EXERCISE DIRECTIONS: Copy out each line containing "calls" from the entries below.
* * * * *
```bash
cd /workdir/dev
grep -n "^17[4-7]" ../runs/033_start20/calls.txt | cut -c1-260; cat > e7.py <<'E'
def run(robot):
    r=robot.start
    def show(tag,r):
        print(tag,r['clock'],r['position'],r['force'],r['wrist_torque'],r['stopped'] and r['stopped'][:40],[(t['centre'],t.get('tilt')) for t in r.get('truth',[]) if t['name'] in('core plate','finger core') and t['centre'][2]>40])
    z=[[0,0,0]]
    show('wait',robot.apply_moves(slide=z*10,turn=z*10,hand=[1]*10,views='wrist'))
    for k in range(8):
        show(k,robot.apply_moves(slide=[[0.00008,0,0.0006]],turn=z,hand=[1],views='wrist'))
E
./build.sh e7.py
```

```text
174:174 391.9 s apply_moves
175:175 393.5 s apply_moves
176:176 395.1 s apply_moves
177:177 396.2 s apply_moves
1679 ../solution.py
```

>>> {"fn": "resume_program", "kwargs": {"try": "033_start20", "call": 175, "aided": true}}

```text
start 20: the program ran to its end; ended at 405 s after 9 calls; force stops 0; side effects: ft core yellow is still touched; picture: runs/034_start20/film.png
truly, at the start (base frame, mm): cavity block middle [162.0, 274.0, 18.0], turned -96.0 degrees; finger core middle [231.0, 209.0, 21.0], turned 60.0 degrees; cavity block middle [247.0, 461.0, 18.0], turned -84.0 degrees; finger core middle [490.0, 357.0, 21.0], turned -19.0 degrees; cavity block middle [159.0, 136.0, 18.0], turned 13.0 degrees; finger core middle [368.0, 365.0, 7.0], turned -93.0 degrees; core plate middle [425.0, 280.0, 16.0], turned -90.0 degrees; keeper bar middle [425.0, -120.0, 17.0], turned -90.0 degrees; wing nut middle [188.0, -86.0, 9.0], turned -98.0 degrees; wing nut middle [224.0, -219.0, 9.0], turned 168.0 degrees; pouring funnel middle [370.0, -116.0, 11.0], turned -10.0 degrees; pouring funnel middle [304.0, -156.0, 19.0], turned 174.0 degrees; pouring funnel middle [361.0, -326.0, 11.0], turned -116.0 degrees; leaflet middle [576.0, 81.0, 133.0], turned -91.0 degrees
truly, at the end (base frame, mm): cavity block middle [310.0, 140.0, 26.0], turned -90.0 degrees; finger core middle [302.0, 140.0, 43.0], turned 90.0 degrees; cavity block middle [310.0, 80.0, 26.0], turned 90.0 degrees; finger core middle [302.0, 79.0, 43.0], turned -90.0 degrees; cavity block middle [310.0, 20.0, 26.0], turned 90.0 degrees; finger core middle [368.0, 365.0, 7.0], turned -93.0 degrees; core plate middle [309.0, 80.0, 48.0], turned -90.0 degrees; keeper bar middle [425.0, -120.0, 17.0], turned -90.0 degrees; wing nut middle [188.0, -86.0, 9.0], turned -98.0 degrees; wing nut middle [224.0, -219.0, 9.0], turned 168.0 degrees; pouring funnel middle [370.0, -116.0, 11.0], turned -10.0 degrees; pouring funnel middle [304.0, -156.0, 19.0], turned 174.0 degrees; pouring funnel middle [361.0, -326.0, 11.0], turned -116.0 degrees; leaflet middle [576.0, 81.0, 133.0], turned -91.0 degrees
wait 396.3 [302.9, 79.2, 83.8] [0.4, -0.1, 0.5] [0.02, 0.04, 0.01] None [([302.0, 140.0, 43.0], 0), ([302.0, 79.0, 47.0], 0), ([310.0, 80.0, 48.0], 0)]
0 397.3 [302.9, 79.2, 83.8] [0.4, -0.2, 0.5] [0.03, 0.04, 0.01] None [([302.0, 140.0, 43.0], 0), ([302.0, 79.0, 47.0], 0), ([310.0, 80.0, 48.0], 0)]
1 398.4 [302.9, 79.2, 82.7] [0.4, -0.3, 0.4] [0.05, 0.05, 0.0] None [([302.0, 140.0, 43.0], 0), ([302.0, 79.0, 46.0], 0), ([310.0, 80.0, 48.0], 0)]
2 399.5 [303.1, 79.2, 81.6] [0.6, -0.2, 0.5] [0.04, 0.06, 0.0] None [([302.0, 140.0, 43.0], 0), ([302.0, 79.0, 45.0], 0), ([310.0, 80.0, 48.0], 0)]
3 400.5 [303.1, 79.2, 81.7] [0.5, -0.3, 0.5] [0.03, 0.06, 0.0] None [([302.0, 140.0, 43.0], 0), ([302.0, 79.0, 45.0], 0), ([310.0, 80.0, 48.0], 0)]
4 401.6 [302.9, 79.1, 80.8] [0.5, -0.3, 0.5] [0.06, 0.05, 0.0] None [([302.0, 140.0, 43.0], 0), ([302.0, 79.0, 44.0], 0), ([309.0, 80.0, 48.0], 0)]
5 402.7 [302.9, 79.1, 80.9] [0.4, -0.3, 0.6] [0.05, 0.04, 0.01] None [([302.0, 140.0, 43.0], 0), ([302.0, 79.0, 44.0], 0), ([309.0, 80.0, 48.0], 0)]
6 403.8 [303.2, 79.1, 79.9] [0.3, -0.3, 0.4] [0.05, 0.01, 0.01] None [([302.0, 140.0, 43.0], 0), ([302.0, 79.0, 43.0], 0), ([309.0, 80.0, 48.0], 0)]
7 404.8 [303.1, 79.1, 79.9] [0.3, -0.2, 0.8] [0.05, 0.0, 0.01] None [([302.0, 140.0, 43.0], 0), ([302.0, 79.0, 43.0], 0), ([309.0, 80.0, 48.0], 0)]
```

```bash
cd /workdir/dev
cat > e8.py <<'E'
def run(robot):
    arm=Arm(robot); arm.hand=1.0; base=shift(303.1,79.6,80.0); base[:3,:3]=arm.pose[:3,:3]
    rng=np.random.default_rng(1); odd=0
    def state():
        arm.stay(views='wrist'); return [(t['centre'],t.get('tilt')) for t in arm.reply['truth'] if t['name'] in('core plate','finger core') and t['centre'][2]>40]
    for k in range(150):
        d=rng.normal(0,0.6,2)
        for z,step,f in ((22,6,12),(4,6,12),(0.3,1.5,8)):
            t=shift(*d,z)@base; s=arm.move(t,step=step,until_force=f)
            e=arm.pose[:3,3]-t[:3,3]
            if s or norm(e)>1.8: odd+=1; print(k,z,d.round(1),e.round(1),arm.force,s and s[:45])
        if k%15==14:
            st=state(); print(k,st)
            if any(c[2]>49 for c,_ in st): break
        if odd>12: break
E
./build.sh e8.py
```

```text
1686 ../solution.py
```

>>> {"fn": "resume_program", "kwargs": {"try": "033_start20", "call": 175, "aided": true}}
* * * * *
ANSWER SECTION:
grep -n "^17[4-7]" ../runs/033_start20/calls.txt | cut -c1-260; cat > e7.py <<'E'
start 20: the program ran to its end; ended at 405 s after 9 calls; force stops 0; side effects: ft core yellow is still touched; picture: runs/034_start20/film.png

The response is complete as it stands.